Ngebulana, who will stay on in a consulting role at Rebosis for a six-month period, is likely to work with Tshabalala to finalise the deal.

“In order to ensure a smooth handover to the incumbent CEO, Dr Ngebulana will consult to Rebosis until end May 2022,” the group noted in its Sens statement.

The group’s share price weakened just over 7% on Monday, to close at 26 cents a share, after the news of Ngebulana’s resignation and retirement.

His ‘retirement’ comes as somewhat of a surprise, considering Ngebulana is in his early 50s.

However, Ngebulana also owns the privately-run Billion Group, which developed the Baywest, Hemingways and Forest Hill City shopping centres that are now part of the Rebosis retail portfolio.

Rebosis Property Fund’s landmark Hemingways Mall in East London. Image: Supplied

Monday’s share price decline wiped out some of the gains following the announcement on Friday of its R6.3 billion office property portfolio sale. However, the stock was trading firmed at around 27 cents in early morning trade on Tuesday.

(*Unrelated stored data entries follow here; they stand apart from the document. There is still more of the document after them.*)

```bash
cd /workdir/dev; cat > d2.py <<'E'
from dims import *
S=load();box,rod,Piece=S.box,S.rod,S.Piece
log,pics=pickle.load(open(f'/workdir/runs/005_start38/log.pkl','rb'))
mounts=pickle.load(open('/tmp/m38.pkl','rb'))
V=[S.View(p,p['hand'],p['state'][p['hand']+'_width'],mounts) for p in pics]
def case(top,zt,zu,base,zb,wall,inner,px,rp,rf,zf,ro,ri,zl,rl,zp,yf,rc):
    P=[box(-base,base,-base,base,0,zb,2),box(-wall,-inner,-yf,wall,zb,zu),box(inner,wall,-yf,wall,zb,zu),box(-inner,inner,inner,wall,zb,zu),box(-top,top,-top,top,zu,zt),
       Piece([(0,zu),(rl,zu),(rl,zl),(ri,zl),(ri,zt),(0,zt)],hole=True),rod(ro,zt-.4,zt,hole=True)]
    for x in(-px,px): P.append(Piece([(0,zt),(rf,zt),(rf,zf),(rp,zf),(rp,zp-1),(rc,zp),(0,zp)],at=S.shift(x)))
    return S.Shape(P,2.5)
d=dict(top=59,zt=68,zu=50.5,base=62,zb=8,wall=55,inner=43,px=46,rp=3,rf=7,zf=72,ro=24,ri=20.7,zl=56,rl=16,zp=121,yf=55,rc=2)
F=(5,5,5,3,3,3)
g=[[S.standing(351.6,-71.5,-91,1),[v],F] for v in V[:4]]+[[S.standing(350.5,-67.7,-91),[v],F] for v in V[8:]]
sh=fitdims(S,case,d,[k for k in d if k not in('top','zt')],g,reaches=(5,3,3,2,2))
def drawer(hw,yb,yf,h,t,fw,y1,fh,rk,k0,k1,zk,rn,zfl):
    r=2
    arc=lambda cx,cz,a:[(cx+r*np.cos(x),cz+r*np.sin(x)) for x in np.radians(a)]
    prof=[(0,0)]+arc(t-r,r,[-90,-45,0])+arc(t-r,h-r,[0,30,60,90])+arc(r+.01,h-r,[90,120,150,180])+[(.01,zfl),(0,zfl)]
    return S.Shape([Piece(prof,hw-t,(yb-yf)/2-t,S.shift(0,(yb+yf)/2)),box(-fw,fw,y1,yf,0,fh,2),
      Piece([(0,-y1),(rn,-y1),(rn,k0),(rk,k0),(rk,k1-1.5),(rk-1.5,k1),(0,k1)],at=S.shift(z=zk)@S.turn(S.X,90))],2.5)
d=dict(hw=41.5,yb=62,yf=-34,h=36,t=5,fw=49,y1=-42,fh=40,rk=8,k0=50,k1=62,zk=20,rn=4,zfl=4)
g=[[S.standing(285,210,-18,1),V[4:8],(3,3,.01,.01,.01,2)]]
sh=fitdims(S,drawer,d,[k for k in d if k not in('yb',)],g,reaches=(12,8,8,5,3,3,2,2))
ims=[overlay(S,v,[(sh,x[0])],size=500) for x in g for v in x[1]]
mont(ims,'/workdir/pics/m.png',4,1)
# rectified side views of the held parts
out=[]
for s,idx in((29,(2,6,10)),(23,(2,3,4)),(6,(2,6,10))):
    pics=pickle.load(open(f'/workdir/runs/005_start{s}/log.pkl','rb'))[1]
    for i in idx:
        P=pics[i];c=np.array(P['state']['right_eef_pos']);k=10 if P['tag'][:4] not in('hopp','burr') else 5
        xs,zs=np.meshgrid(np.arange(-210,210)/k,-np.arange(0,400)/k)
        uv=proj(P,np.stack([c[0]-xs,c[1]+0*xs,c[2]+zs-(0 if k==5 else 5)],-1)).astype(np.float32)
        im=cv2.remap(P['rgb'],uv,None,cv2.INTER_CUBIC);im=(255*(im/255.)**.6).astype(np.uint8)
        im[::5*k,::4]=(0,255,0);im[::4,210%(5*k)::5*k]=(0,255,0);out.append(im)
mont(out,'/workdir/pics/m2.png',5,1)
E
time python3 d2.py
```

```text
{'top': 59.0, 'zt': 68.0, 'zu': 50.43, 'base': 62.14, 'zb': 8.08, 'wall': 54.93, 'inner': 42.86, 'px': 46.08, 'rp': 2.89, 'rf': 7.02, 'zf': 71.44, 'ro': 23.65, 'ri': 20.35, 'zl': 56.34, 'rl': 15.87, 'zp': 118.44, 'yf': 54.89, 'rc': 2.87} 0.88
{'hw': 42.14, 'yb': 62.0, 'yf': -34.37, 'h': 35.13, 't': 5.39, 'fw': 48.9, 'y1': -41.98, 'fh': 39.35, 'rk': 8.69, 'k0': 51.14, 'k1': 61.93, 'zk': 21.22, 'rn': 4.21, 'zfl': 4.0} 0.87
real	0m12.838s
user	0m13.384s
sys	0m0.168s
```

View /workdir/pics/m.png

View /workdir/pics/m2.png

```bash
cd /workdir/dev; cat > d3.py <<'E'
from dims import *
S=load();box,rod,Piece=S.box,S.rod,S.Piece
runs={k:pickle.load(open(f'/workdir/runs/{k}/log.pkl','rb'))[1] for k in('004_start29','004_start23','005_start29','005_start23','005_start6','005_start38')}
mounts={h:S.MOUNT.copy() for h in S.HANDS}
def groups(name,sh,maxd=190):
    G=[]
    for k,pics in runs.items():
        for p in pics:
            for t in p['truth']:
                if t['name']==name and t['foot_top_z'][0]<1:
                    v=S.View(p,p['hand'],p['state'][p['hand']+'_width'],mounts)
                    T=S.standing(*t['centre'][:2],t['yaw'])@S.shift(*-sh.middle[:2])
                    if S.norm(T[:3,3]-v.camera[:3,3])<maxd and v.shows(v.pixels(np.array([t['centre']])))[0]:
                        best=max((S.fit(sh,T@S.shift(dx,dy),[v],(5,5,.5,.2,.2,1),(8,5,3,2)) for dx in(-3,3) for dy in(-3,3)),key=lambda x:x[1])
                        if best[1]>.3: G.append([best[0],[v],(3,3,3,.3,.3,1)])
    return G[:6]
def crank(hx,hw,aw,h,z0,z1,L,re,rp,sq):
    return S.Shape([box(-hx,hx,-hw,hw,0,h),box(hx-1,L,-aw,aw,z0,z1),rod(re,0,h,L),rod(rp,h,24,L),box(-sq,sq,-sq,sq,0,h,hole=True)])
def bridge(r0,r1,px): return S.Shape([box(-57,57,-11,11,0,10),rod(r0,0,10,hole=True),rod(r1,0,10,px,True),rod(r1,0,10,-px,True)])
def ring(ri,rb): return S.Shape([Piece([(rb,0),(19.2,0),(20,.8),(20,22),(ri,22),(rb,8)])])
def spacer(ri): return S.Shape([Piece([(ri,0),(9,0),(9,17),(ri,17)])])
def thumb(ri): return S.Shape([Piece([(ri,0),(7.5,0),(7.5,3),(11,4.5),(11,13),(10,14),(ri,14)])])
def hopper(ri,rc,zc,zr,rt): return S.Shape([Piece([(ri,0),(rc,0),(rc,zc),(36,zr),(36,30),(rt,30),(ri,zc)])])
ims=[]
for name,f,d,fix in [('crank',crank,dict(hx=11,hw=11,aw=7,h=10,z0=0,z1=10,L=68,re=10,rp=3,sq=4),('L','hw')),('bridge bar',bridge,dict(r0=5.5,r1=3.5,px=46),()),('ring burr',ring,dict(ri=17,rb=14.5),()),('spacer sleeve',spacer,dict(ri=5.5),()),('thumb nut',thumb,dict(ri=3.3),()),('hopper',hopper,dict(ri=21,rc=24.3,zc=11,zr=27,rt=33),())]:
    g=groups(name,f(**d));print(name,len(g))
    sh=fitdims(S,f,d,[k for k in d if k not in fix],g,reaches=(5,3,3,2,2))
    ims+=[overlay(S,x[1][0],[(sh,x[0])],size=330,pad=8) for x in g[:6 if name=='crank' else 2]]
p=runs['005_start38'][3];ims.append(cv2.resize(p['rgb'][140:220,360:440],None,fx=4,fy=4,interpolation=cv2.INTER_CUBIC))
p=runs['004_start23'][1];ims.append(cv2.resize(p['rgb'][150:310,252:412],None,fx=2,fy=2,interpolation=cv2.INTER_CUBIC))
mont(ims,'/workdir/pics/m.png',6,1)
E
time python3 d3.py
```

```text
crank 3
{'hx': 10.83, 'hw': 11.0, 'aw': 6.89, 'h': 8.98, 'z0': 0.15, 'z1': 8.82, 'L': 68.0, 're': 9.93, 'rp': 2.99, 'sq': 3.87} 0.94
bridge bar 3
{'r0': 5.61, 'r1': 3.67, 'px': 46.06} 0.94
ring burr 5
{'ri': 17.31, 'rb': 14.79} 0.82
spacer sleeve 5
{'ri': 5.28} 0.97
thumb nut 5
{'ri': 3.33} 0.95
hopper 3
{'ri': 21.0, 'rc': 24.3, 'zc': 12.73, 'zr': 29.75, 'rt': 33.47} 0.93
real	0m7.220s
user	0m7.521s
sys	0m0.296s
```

“The disposal of assets will bring down the company LTV level and optimise its balance sheet to real estate investment trust standards, closing the curtain for Ngebulana’s three-year stint since the board brought him to stabilise the company,” Rebosis said in a separate media statement.

“Rebosis was facing financial crises which included asset write downs of its United Kingdom assets, precipitated by Britain’s decision to leave the European Union [Brexit], that caused a storm in the financial markets and investments, including assets write-downs,” the group added.

“Notwithstanding its challenges, Rebosis continued to meet all its financial obligations and generated surplus cash in addition to successfully renewing debt facilities,” the company also noted in its Sens statement.

Read:

Ngebulana wants Rebosis’s LTV below 40%

Rebosis’s Ngebulana threatened to interdict Moti from AGM

“The board further notes Dr Ngebulana assisting the company in successfully defending an aggressive takeover bid during this time by acquiring shares at a premium from the bidder to protect shareholder value,” it pointed out.

“In these changing environments, every company faces challenges. Rebosis was no exception,” Ngebulana declared in Monday’s media statement.

“It has been a privilege to lead this company during the past three years. Initially the board gave me a one-year timeline to stabilise the company when it was facing financial challenges… [But] more new challenges emerged as I started which included massive assets write downs as a result of Brexit uncertainty and local conditions,” he added.

“I focused the team on fundamentals and operational efficiencies, preserved cash resources through retaining dividends and restructuring debt through this period… As a result, the company met all its financial obligations and generated surplus cash with all debt facilities renewed each year,” reiterated Ngebulana.

Read: Read:
Rebosis expects to retain Reit status, despite paying no dividend

Rebosis surges over 34% on news of possible rescue deal

“Following a long negotiating process, the sale of 32 office assets at R6.3 billion has now been signed, subject to fulfilling conditions thereto. Upon fulfilment of all conditions, shareholder voting and transfer of the properties, the company will have a debt of around R3 billion instead of R9.3 billion, thus reduce the LTV to 42%, in line with best practice,” he said.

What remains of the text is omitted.